Hawes went out of the living room and into the bedroom. Barbara stayed in the easy chair, watching him through the doorframe. There was a bed, a dresser, an end table with a lamp on it, and a straight-backed chair over which was draped a striped sports shirt. A package of Camel cigarettes and a matchbook advertising an art school were in the pocket of the shirt. The bed was covered with a white chenille spread. Hawes pulled back the spread and looked at the pillows. There were lipstick stains on one of them. He went to what he assumed was the closet, and opened the door.

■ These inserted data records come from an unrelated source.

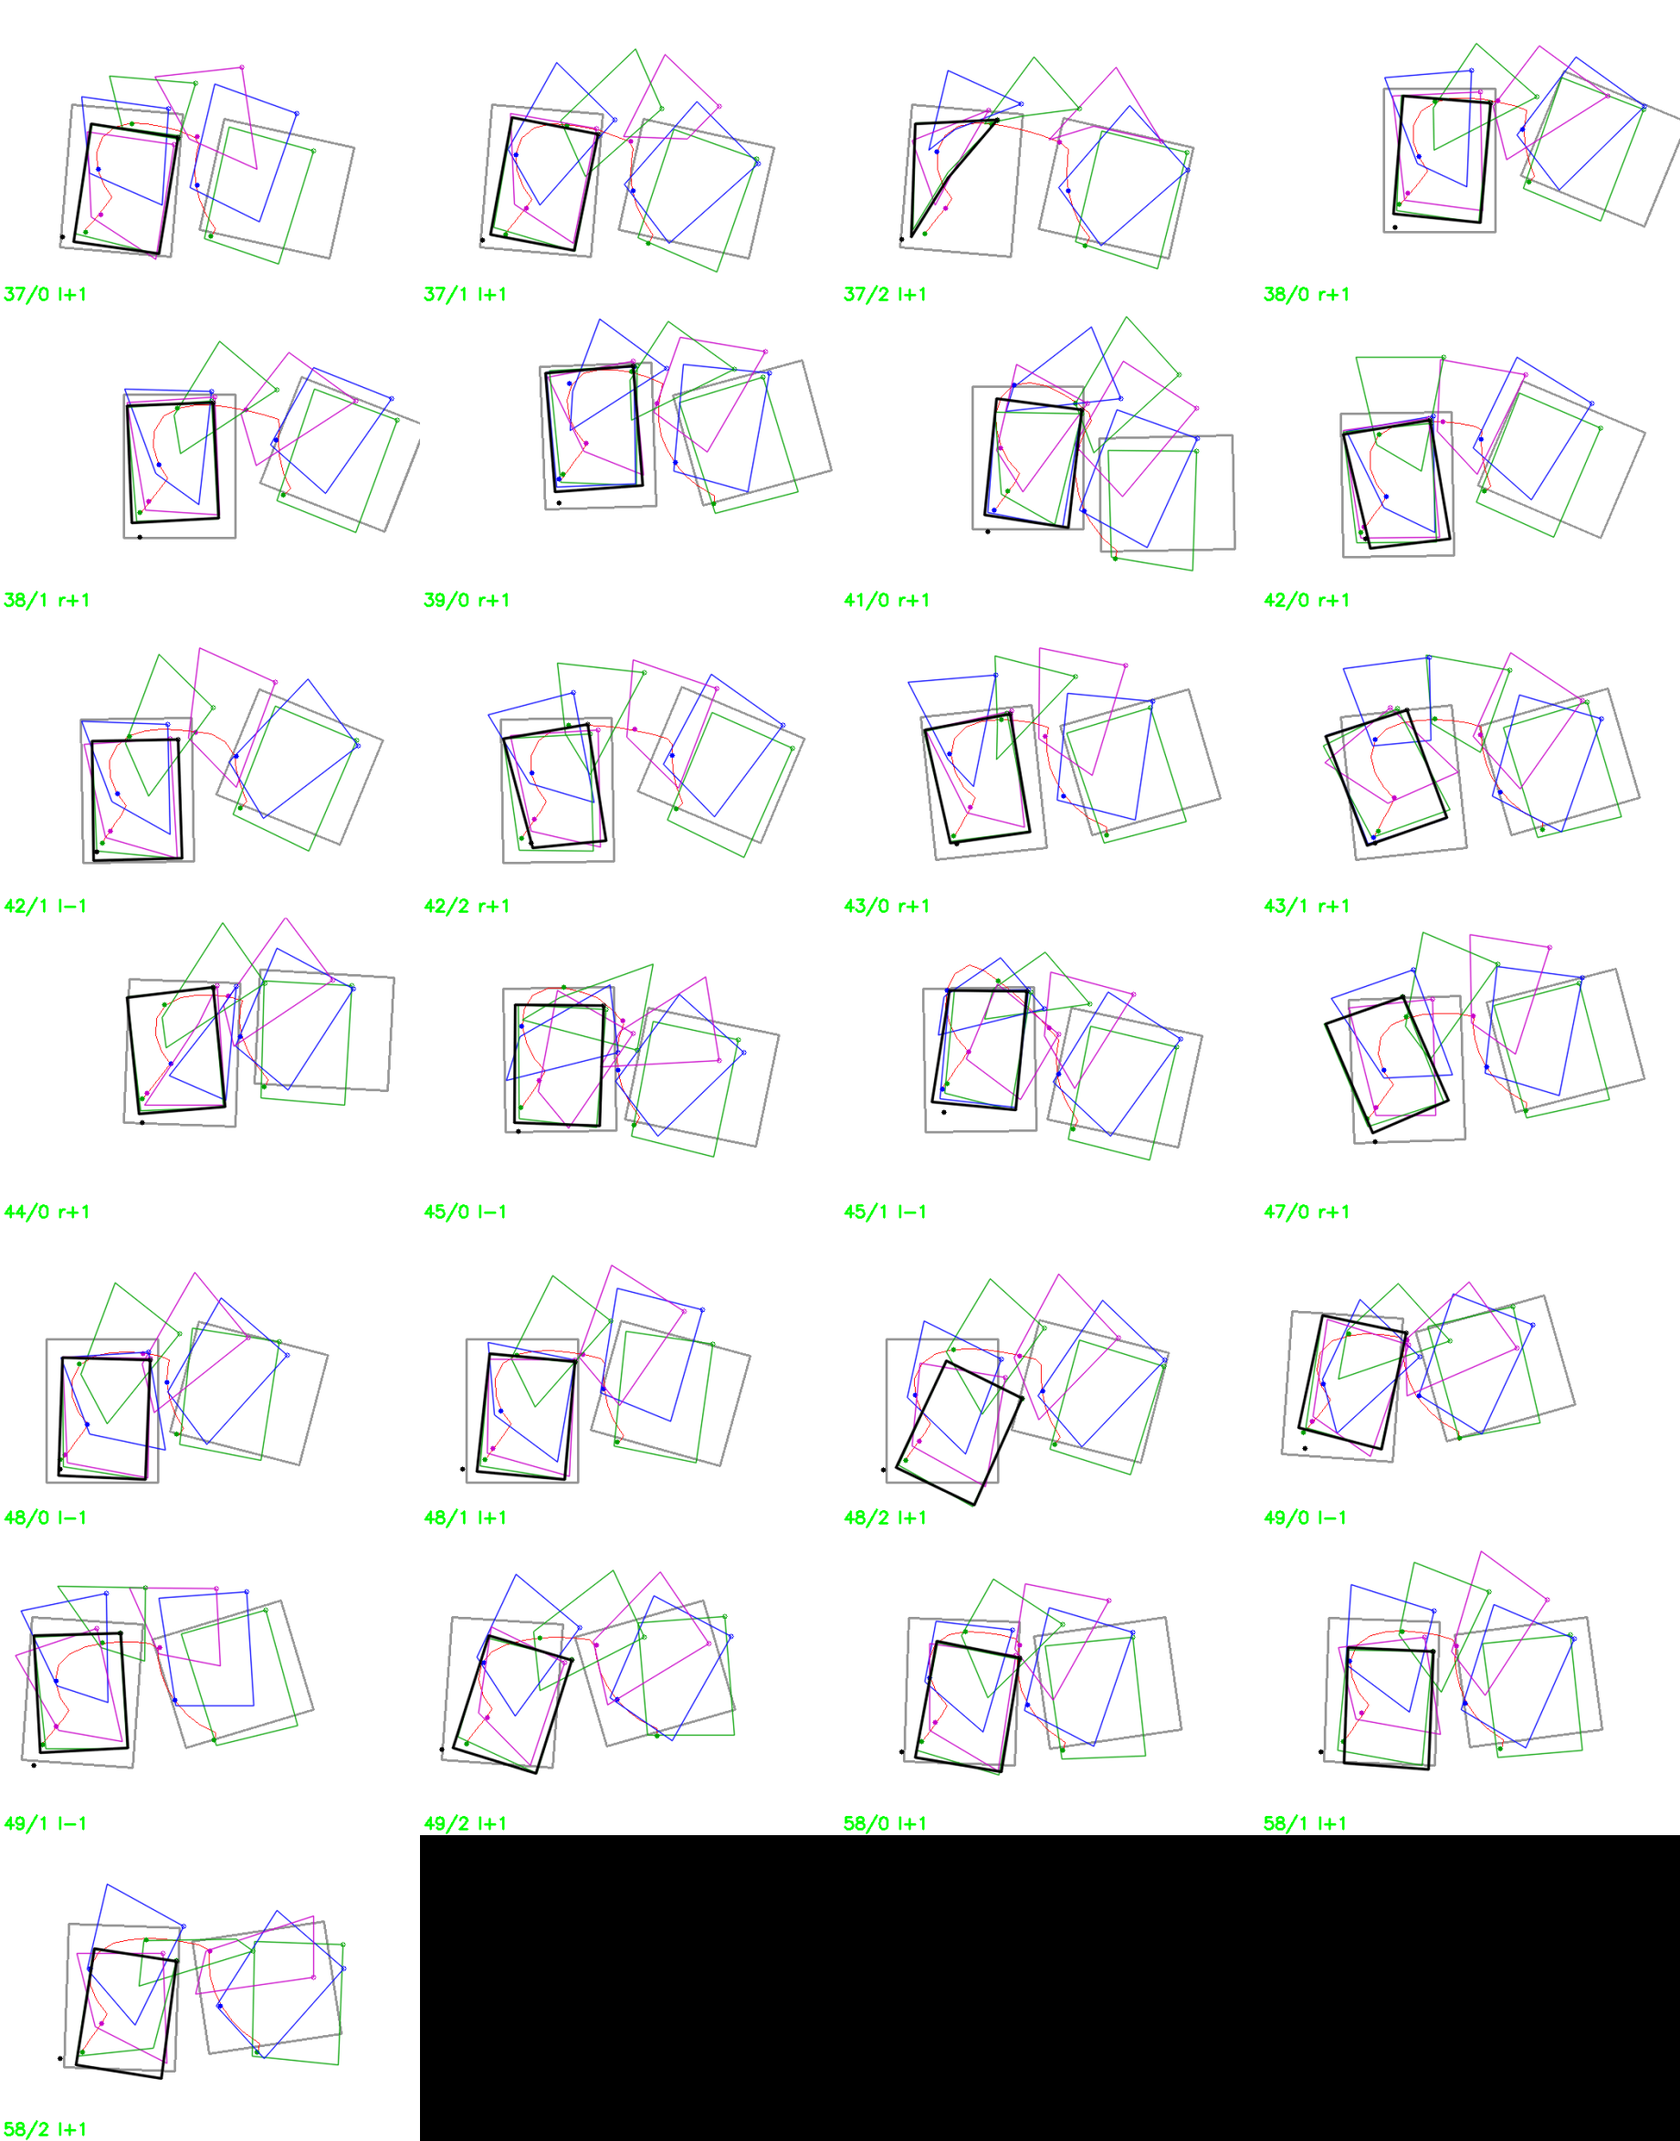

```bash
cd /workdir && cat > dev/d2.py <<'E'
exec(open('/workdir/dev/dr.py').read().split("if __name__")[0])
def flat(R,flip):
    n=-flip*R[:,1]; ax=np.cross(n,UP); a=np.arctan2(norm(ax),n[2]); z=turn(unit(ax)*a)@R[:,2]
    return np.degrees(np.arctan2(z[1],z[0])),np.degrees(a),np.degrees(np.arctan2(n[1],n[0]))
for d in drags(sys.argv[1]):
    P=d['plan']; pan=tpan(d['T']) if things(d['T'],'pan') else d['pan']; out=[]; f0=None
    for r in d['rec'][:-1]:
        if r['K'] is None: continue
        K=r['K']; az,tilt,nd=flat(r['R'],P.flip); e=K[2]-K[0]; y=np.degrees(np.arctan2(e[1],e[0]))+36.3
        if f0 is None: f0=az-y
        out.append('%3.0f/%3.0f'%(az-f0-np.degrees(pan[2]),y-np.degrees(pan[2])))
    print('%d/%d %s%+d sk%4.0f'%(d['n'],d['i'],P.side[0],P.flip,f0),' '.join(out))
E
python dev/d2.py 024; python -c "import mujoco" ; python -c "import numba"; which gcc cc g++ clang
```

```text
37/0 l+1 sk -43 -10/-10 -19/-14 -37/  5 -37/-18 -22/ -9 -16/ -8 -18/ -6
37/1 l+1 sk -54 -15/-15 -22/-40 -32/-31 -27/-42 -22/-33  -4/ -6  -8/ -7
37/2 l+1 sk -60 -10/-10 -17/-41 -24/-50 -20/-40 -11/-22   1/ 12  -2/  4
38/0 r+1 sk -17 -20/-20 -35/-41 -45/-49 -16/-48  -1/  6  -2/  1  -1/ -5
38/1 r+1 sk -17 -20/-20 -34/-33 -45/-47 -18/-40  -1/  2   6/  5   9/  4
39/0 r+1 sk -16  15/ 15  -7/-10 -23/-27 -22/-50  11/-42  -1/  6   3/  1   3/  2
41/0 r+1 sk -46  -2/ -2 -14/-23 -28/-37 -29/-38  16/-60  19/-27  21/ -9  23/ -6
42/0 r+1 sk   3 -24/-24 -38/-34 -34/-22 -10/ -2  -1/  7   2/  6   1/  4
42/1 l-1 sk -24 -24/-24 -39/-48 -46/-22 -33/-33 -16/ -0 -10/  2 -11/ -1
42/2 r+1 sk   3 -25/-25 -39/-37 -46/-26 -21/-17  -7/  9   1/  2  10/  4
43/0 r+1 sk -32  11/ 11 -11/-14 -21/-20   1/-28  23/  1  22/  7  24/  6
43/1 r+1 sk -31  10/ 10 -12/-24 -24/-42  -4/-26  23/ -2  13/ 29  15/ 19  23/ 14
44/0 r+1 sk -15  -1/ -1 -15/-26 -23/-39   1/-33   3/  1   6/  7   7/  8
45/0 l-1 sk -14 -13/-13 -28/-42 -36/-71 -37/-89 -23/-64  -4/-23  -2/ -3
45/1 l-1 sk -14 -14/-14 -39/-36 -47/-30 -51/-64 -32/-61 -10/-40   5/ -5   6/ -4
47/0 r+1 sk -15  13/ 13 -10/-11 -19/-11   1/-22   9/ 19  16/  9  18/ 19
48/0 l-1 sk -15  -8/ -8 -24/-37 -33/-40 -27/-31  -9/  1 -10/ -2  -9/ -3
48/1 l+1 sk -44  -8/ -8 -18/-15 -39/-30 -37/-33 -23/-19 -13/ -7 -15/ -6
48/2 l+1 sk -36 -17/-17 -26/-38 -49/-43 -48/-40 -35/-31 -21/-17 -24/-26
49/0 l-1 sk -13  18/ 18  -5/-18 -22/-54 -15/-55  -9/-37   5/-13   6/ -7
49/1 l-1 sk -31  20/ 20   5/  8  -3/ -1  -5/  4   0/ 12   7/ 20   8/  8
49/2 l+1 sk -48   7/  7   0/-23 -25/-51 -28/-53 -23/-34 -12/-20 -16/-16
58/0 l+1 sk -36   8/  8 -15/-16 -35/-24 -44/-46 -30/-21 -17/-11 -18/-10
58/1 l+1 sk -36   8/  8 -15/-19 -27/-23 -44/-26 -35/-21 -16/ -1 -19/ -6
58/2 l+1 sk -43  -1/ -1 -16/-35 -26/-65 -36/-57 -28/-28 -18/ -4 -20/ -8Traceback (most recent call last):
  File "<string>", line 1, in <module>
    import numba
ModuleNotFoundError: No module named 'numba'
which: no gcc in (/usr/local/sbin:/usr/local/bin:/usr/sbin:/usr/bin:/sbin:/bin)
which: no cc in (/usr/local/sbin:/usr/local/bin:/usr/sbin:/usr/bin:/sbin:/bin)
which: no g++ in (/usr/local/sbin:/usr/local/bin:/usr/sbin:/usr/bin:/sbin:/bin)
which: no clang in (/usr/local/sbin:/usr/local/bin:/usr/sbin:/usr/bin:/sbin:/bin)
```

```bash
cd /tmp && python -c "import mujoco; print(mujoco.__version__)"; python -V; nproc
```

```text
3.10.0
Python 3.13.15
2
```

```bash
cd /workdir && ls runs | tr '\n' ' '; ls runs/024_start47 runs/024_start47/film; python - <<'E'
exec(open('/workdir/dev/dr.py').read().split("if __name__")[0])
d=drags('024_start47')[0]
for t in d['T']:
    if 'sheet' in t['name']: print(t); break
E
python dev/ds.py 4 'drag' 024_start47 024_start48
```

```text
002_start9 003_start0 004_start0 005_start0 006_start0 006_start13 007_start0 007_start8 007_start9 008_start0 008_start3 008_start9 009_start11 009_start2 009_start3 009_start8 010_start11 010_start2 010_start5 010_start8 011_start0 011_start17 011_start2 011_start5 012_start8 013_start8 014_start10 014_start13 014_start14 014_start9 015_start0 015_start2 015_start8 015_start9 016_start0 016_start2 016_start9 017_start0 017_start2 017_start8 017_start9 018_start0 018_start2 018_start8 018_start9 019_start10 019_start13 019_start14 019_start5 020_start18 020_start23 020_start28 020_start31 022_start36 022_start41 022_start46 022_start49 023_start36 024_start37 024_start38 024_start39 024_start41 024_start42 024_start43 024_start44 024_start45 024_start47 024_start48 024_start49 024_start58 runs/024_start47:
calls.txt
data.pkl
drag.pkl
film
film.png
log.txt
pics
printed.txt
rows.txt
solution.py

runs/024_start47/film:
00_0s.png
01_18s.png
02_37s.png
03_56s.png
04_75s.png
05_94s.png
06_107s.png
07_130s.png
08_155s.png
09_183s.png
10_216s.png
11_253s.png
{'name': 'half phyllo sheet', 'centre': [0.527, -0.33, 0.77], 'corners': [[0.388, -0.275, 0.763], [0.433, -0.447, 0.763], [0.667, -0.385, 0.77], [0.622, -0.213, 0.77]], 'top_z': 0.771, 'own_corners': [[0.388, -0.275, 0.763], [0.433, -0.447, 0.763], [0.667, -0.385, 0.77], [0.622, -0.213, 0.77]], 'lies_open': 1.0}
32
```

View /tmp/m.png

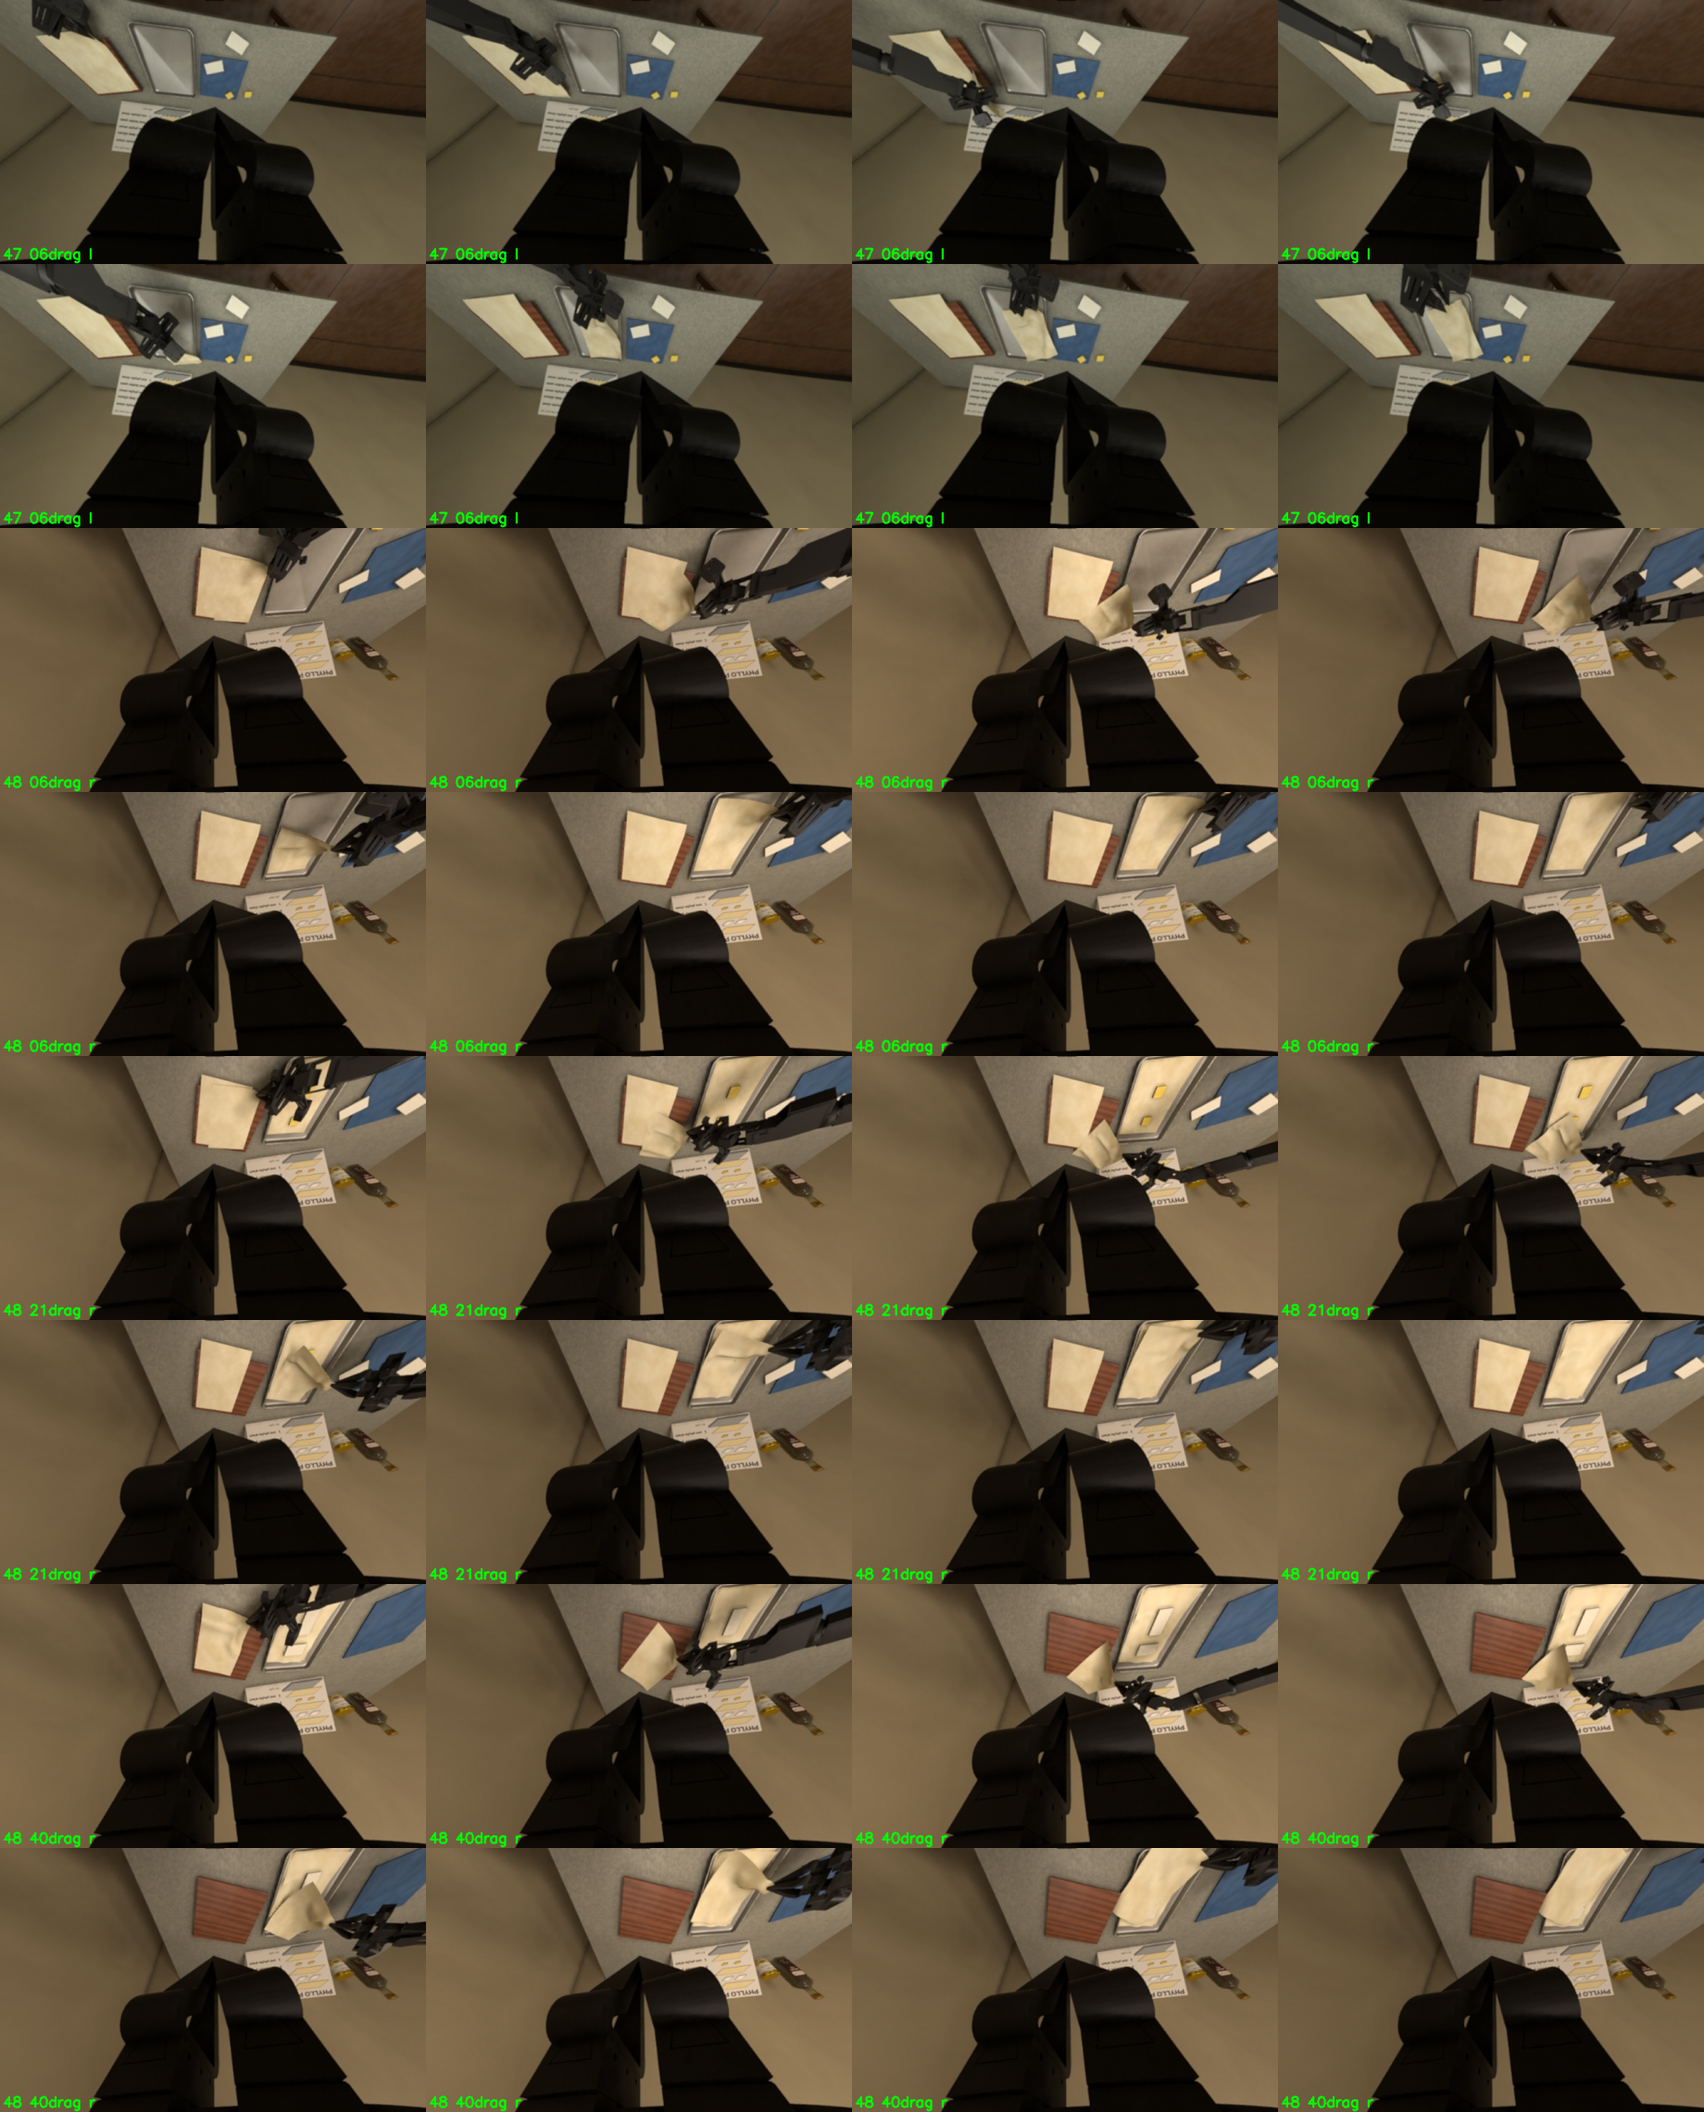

Four suits, a sports jacket, and two pairs of slacks were hanging on the wooden bar. A pair of brown shoes and a pair of black shoes were on the floor. A blue woolen bathrobe was hanging on the door hook. On the shelf above the bar, there was a blue peaked cap and a gray fedora. Hawes closed the door and went to the dresser. Opening the top drawer, he asked, “How long was Reardon living here?”
“Moved in about a year ago,” Barbara said.
“What kind of a tenant was he?”
“Quiet, for the most part. Brought women in every now and then, but who cared about that? Man’s entitled to a little comfort every now and then, don’t you think?”